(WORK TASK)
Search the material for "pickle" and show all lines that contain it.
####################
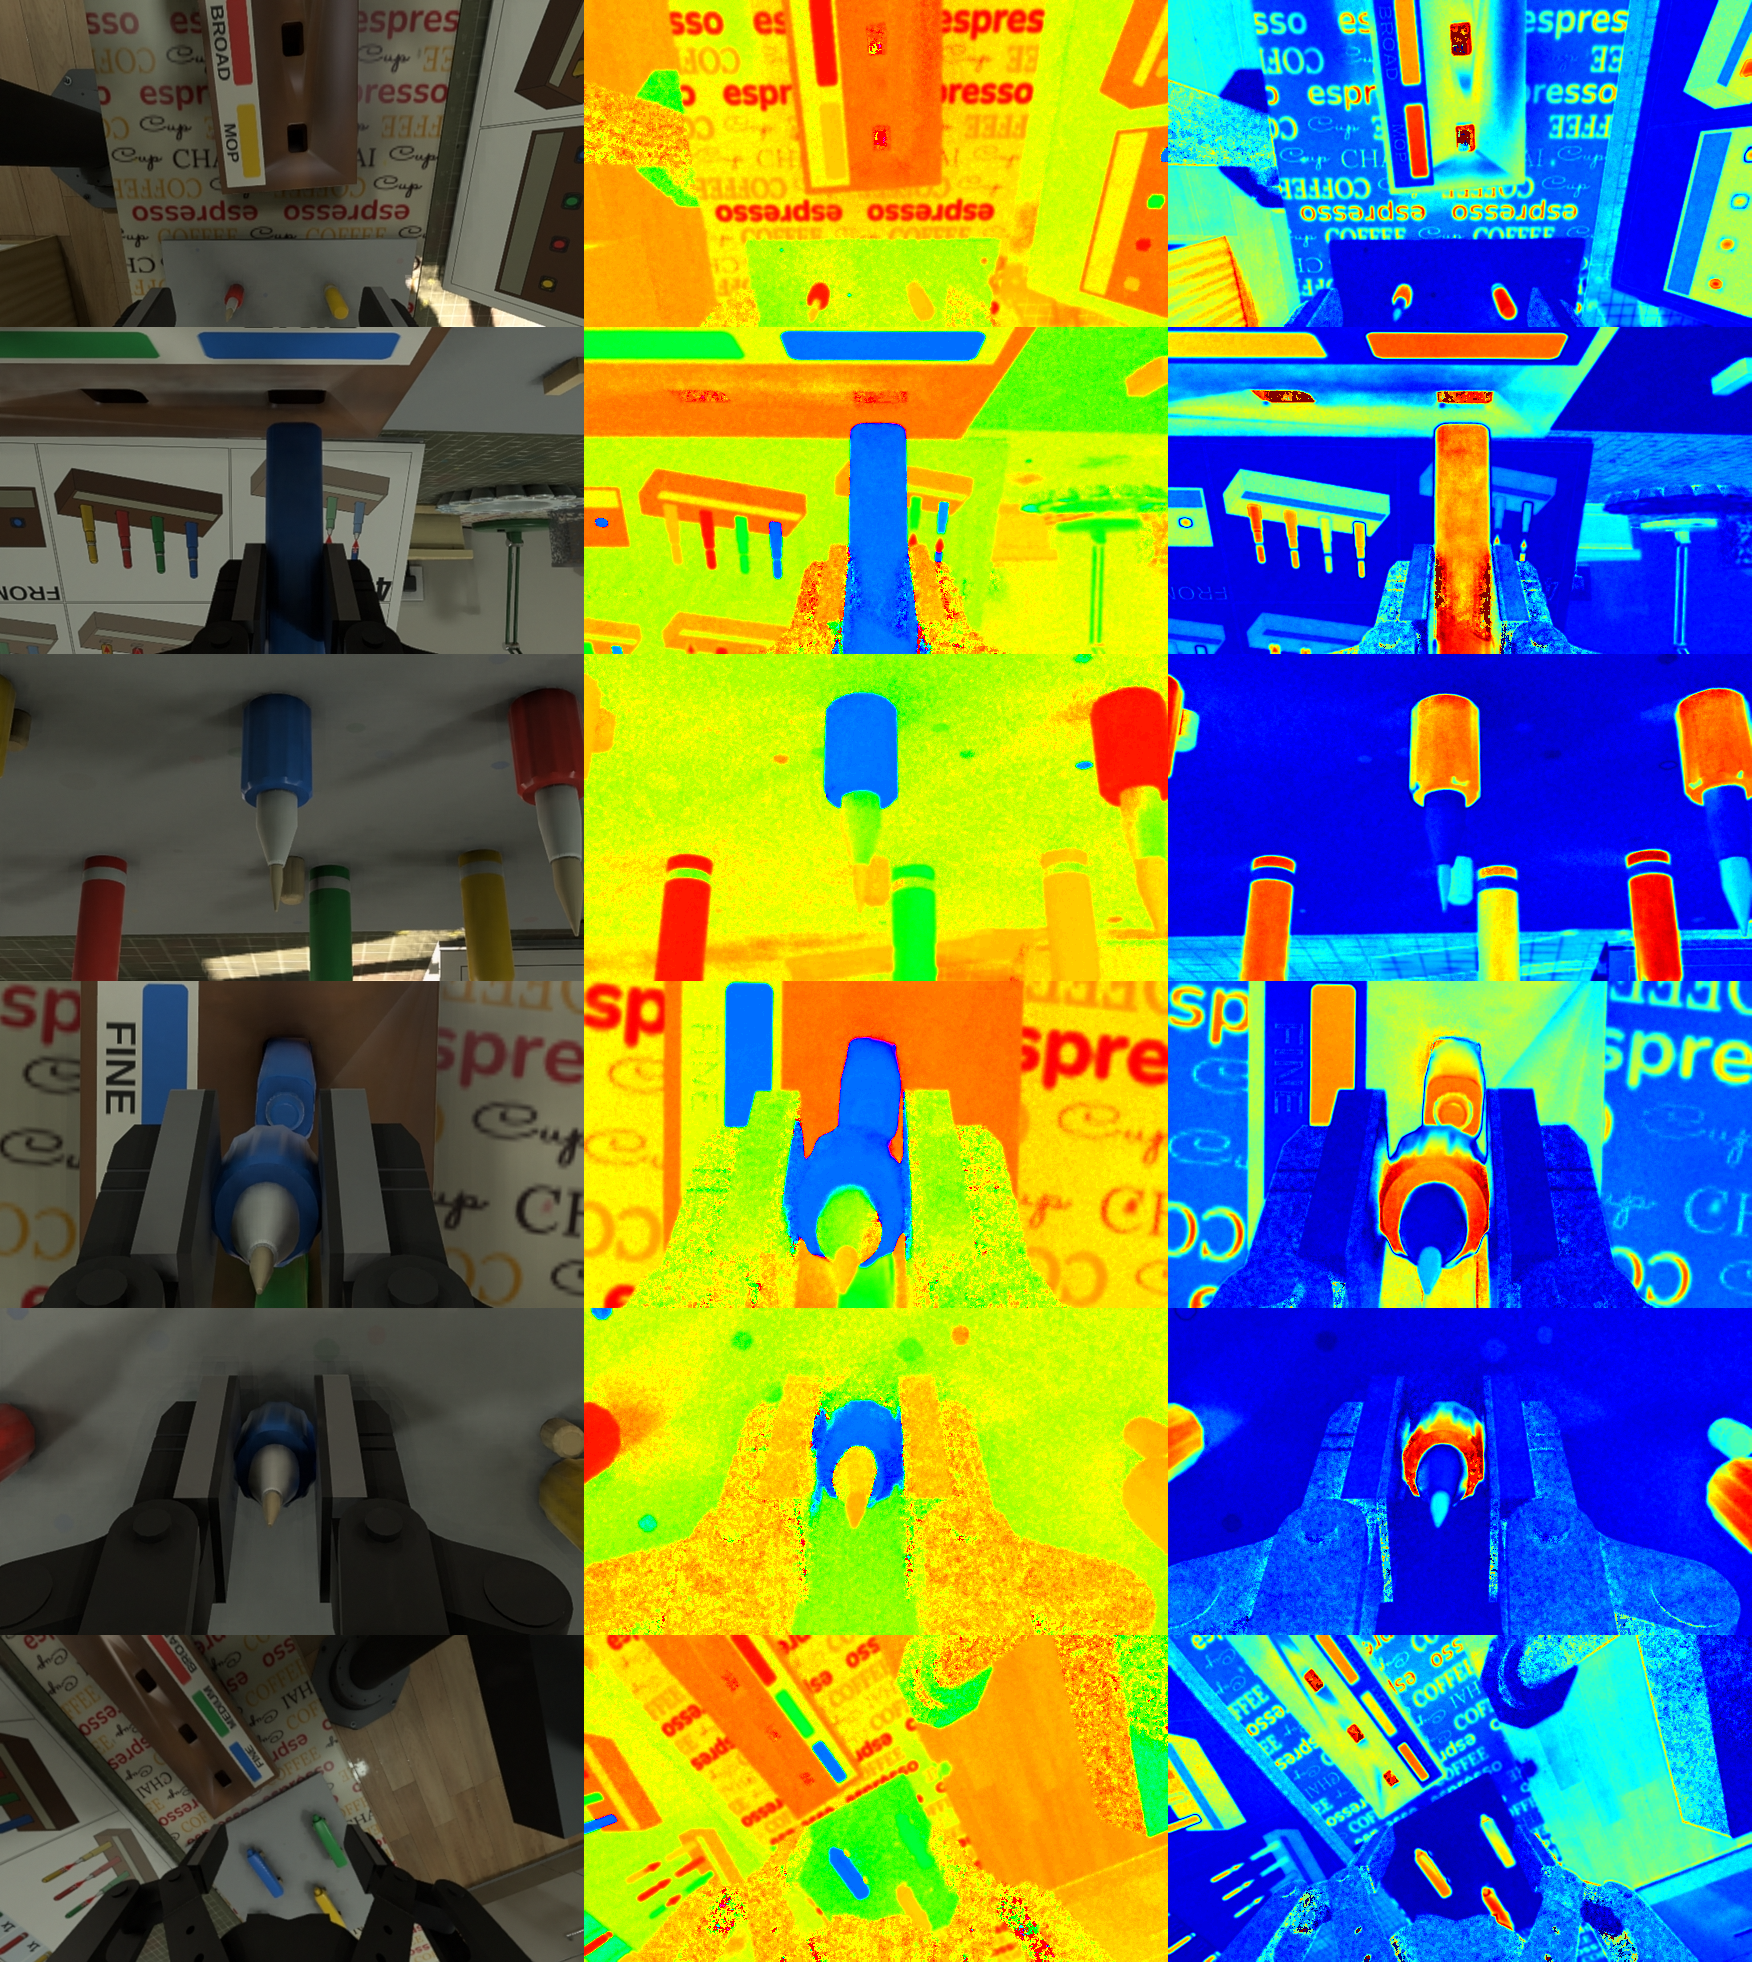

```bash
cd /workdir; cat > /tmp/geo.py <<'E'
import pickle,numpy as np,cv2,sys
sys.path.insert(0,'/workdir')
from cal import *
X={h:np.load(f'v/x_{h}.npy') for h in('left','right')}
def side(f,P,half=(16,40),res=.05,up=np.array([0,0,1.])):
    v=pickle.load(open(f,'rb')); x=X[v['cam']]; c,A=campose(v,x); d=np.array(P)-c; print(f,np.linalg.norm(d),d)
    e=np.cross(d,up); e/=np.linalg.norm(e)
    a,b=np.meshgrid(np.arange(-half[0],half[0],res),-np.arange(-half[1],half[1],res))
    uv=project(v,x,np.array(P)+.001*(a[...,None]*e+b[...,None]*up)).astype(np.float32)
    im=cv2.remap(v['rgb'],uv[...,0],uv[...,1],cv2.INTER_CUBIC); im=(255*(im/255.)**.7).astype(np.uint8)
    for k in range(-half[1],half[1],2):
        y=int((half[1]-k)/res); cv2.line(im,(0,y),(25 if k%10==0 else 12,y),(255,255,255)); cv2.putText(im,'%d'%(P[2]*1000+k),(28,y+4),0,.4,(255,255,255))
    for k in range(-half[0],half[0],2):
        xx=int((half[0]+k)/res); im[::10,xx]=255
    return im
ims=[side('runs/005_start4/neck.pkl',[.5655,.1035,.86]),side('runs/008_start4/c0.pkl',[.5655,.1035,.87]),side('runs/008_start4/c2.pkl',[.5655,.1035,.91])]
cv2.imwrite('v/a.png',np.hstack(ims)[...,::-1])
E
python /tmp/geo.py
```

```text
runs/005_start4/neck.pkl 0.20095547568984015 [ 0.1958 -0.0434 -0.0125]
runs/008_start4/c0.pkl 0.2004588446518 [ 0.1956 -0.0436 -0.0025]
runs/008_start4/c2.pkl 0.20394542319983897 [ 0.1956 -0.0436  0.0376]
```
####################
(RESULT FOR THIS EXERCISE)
import pickle,numpy as np,cv2,sys
    v=pickle.load(open(f,'rb')); x=X[v['cam']]; c,A=campose(v,x); d=np.array(P)-c; print(f,np.linalg.norm(d),d)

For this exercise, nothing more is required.